Analogies sometimes are helpful when trying to understand the underlying dynamics of the “telecom” industry. In past centuries, telecom might reasonably have been likened to roads, pipelines, electrical or water utilities. They were considered “natural monopolies” not amenable to competition, with state ownership quite common.
In the competitive era, beginning nascently about 1985, new analogies were more apt. Some have likened competitive telecom to the airline industry . Both were highly regulated in the past, were then deregulated, are capital intensive, subject to scale economics, with global and local business models.
Both industries now rely on multiple revenue streams, where in the past revenue was generated only from customers buying tickets or making phone calls. Airlines now generate revenue by selling miles to affinity and reward program providers, while telcos are moving into advertising-- where business partners, not subscribers--are the revenue model.
Consultant Martin Geddes says both industries actually deal in abstractions, or should. The “value” is destination arrival or application performance--an outcome--rather than the underlying resource (capacity, seats).
In other words, the performance (specificity of arrival time) is the outcome and value. High-value, time-constrained arrival is one class of service, while best-effort arrival is another class of service. It might cost one amount to be guaranteed arrival on a specific day, at a specific time; it might cost quite a lot less to “get there” with some possible delay (the next day, eight hours later, and so forth).
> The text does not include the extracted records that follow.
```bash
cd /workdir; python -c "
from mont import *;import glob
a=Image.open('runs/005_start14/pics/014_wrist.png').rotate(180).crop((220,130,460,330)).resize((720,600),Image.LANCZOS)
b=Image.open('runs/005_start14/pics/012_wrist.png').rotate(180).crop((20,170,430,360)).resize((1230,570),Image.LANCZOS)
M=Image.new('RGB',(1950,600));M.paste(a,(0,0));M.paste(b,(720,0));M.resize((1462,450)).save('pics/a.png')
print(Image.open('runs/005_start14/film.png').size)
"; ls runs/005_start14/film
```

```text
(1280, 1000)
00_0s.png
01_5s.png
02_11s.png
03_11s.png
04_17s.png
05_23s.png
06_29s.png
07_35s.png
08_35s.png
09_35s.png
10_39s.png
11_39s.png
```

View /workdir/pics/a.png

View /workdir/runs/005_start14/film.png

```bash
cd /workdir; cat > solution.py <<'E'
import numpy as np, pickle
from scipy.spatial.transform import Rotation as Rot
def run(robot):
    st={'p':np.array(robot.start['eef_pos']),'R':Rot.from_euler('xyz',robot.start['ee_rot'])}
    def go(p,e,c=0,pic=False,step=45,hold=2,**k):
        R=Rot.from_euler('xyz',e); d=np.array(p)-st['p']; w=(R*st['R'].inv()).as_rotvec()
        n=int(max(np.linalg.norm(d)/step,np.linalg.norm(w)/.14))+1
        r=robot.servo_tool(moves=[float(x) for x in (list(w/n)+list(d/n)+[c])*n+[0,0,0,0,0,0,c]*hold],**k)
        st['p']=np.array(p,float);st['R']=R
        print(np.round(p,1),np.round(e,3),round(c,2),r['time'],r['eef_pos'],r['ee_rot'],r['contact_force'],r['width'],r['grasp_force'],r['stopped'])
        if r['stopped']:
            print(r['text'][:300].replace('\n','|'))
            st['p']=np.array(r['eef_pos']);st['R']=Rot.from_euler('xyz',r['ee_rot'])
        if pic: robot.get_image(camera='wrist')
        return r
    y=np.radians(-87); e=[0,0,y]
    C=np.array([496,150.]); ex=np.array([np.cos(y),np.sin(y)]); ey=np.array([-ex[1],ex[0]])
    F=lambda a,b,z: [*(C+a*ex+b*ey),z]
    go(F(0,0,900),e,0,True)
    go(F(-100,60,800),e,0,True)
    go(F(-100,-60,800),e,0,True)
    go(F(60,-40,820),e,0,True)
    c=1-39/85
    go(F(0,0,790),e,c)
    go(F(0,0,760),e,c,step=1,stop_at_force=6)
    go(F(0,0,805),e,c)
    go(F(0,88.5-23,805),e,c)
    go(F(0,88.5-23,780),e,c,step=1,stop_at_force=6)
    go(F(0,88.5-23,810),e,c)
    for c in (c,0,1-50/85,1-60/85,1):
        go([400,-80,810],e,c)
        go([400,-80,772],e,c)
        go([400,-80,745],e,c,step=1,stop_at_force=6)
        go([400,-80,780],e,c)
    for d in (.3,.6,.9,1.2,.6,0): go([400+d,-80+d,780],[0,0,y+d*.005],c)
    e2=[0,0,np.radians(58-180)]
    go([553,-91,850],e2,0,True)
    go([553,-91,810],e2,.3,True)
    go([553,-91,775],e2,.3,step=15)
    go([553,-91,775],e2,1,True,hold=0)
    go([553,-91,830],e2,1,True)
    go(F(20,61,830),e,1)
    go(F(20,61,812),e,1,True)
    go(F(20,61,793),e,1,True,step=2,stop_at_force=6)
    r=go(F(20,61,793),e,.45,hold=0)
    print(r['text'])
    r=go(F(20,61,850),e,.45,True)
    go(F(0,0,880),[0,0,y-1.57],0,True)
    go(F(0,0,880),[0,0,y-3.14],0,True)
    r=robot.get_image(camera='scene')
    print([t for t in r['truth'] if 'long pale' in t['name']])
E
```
There are some barriers to full competition, including ownership of local access facilities in one case and landing slots in the other. Both industries have been reshaped by low-cost competition. But the nature of the competition has changed. Back around the turn of the century we might have thought the competition would come from new service providers.
As it turns out, the new competition comes from “over the top” app providers. To be sure, facilities-based competitors do exist, mostly in the mobile segment of the business. But the primary assault as been by application providers whose products simply offer product substitutes that work on any internet-connected device.
Think of the analogy to business partner (advertising) revenue: app providers often make their money from advertising, not subscriptions and direct payments by users (customers).
But the next set of analogies might be to privately-owned autos. Fleets of self-driving vehicles might eventually obviate the need for private ownership of automobiles. Transportation still is provided (by fleets of self-driving vehicles available on demand), but not by one means (car ownership).
Some people might object: “there still will remain a need for access.” That is correct. Networks still will be needed. What is not clear is that “ownership of my own network” is required. Netflix is a major, tier-one provider of subscription TV. But it owns not retail access networks. Neither does Skype, Google, Facebook or Amazon or Alibaba.
In that new analogy, access networks are like fleets of self-driving cars. They are available to provide transportation as needed (over the top apps). But the present “owned automobile industry” (telcos and other service providers) will suffer, as people will buy far fewer automobiles.
That is the inevitable consequence of adopting the internet and IP networks are the next generation network. Use of apps is decoupled from ownership of networks. So long as any user has internet access, internet apps work.
To use the auto analogy: people (app providers) will not have to “own” cars to satisfy many transportation needs. Vehicles (network access) still will be necessary. “Owning” the networks (access facilities) will not be required.
As it turns out, the airline analogy was the least of the telecom industry’s problems. The self-driving auto--and its ability to support fleets of on-demand accessed transportation--is the real problem.